LA PLAYLIST DES NOUVEAUTÉS D’OCTOBRE 2021

Cette playlist de nouveautés du début d’automne, on y glisse comme dans un cocon groovy, à la chaleur bienveillante et aux rythmes apaisés, mais pour mieux revenir à l’électricité et à la tension. Richesse des contrastes et beauté des découvertes, c’est tout section26.

Écoutez cette playlist sur votre plateforme favorite : YouTube, Deezer ou Spotify et en version mixée sur Mixcloud. Et aussi, sur agnès b. radio.
NDLR : Les playlists Deezer et Spotify ne comportent pas l’intégralité des titres de cette sélection.

1. Kit Sebastian, Elegy for Love (Mr Bongo)

Troisième et dernier extrait du nouvel album du duo anglo-turque. Elegy for Love confirme leur évolution vers un son plus jazz et orchestral. L’album Melodi sort le 1er octobre sur Mr Bongo. (EB)

2. Mild High Club, It’s Over Again (Stones Throw Records)

Mild High Club vient de publier son quatrième album, toujours chez Stones Throw. Un disque ambitieux mais peut être un peu moins accessible que leurs albums précédents, comme en témoigne It’s Over Again. (AGF)

3. Pearl & The Oysters, Flowerland (Feeltrip Records/Tip Top Recordings)

Pearl & The Oysters revient avec un troisième album. Changement de label mais pas de son, le groupe franco-américain s’amuse toujours à brouiller les pistes entre pop bricolée, exotica et influences plus sérieuses. (AGF)

4. Maston feat. L’Eclair, Do You Feel it Working? (Innovative Leisure/Calico Discos)

La bonne nouvelle du mois ? Maston avait charmé avec le magnifique Shadows, paru chez Trouble In Mind en 2013. Depuis, on avait eu quelques nouvelles éparses, dont Tulips qui n’avait pas eu de distribution ici. Le revoilà avec un projet commun avec le groupe suisse L’Eclair, chez Calico Discos, une association entre les Allah-Las et Innovative Leisure. (AGF)

5. Tonstartssbandht, What Has Happened (Mexican Summer)

Premier extrait lancinant et hypnotique du nouvel album des frères White, Petunia. Le morceau parfait pour un réveil difficile après une nuit d’excès. (DJ)

6. Homeshake, I Know I Know I Know (Sinderlyn)

Le Canadien Peter Sagar aka Homeshake a dévoilé en septembre son cinquième album. Ecrit en 2019 avec la contribution de Jerry Paper, il témoigne d’une longue période de dépression. A l’écoute, on retrouve les slow beats, le doux mélange de synthés et de guitares, et cette vibe RnB qui le caractérisent depuis ses débuts. (CG)

7. Andy Shauf, Call (ANTI- Records)

Le Canadien revient avec neuf chansons, toutes issues de la cinquantaine de titres enregistrés durant l’élaboration de The Neon Skyline, son précédent album. Il nous les présente brutes, sans filtre, et c’est bien comme cela qu’on les préfère. (CG)

8. Hand Habits, Graves (Saddle Creek)

Et c’est tout ce que tu as ? / Un trou dans ta chanson / Que tu remplis avec ce qui a foiré / Comment peux-tu dire que la vie s’arrête là ? Extrait de l’album Fun House, sortie annoncée pour le 21 octobre 2021. (CC)

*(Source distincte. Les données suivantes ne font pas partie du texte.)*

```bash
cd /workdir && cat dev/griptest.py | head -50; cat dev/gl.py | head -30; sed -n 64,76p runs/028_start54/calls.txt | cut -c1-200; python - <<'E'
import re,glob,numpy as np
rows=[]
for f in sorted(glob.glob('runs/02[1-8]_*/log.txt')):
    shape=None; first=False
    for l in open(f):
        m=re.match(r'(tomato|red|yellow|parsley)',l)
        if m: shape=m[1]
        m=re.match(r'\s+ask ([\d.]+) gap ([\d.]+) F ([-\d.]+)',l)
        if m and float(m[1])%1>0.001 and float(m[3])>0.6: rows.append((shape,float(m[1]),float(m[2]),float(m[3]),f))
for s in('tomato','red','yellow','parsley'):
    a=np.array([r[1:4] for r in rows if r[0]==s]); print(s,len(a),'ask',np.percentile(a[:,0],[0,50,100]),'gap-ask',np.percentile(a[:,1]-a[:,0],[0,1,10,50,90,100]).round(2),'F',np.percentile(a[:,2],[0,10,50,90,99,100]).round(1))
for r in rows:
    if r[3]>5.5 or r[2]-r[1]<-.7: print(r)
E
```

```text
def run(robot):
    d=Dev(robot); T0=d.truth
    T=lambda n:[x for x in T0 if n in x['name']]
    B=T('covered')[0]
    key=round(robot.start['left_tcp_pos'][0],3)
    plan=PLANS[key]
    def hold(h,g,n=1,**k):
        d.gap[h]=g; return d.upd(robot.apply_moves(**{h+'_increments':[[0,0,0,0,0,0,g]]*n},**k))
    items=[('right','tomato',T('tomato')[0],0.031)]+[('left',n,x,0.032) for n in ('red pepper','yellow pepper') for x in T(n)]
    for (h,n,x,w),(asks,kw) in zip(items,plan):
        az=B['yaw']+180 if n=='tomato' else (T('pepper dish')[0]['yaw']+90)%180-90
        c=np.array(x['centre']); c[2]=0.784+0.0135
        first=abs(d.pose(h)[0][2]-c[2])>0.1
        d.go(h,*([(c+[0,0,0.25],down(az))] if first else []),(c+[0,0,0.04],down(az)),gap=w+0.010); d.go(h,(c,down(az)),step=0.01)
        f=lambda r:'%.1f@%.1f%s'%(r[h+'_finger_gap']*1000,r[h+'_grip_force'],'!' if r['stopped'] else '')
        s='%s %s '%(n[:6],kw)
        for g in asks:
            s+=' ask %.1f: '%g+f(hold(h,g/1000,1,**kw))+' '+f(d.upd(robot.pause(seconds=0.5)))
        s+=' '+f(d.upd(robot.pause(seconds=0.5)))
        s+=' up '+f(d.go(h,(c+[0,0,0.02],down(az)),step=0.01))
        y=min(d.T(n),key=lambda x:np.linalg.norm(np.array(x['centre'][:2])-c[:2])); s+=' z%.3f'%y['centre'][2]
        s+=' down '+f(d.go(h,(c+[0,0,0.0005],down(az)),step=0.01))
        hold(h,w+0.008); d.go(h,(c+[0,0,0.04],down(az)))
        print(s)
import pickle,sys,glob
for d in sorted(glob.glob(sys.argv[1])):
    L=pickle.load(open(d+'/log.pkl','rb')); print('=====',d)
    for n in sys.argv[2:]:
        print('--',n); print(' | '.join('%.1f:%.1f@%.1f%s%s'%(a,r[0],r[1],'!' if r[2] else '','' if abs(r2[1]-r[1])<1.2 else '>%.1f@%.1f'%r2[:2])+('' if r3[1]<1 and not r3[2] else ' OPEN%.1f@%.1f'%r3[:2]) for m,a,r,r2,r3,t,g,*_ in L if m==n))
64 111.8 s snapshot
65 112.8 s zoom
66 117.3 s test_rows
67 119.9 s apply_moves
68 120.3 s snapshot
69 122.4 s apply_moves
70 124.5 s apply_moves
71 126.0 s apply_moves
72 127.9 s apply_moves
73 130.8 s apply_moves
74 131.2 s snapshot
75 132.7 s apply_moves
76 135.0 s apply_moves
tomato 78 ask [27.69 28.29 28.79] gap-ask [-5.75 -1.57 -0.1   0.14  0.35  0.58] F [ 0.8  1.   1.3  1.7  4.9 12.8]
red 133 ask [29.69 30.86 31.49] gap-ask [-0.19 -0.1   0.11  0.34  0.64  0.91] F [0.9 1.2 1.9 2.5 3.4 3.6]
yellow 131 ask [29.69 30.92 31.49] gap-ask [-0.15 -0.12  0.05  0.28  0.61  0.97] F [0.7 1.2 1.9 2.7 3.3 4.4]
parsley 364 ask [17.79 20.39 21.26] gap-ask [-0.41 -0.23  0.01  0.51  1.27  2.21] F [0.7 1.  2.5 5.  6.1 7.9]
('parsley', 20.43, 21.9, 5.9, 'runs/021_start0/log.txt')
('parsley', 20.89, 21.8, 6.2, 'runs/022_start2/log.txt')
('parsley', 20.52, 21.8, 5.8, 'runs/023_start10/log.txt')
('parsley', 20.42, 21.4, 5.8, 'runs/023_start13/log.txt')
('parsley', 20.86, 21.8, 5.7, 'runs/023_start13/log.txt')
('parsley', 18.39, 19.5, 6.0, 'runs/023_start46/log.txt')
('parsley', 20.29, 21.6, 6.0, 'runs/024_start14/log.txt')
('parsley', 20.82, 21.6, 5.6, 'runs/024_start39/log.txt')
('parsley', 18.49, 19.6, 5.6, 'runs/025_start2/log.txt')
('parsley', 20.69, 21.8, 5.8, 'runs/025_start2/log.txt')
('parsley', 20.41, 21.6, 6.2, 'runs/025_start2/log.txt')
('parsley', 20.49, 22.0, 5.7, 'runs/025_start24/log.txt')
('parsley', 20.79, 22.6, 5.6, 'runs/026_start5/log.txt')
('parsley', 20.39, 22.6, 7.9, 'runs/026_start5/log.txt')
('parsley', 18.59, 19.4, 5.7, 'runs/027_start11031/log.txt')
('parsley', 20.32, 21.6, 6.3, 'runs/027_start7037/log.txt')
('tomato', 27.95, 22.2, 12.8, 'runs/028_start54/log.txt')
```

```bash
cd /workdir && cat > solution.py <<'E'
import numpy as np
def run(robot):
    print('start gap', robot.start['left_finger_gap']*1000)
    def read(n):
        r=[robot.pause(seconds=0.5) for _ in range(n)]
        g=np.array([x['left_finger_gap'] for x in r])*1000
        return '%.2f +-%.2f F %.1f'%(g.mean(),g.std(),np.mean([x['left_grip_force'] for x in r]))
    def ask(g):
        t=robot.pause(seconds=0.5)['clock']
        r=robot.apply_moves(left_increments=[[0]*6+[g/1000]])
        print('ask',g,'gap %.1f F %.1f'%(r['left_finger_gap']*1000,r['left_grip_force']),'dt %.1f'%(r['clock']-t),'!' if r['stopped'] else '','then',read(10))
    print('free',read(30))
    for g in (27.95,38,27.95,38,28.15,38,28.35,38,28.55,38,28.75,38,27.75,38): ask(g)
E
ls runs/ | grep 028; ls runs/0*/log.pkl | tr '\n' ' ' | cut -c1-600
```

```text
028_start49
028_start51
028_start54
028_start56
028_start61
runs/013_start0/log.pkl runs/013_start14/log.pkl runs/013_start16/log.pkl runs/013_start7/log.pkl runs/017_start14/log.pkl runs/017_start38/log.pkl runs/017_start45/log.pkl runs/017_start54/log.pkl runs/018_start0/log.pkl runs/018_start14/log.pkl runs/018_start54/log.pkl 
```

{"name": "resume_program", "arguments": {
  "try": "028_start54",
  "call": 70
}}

9. Big Thief, Certainty (4AD)

Avec ce qui semble être un outtake du futur album de Big Thief, enregistré à la faveur d’une longue coupure de courant (trois jours) chez Sam Evian sur un quatre-pistes branché sur allume-cigare, la basse passant dans une enceinte bluetooth, on se pose la question : si les outtakes ont des allures de classiques dignes de Stills ou de Young, les paroles craignos/débilos et l’über-cokage en moins, à quoi vont ressembler les chansons de l’un des albums les plus attendus (par moi et certain.e.s de mes potes) de l’année ? Comme l’explique l’ami Buck : on a fait trois prises le temps d’apprendre les accords, on a gardé la troisième, puis on a fait des pancakes. (CC)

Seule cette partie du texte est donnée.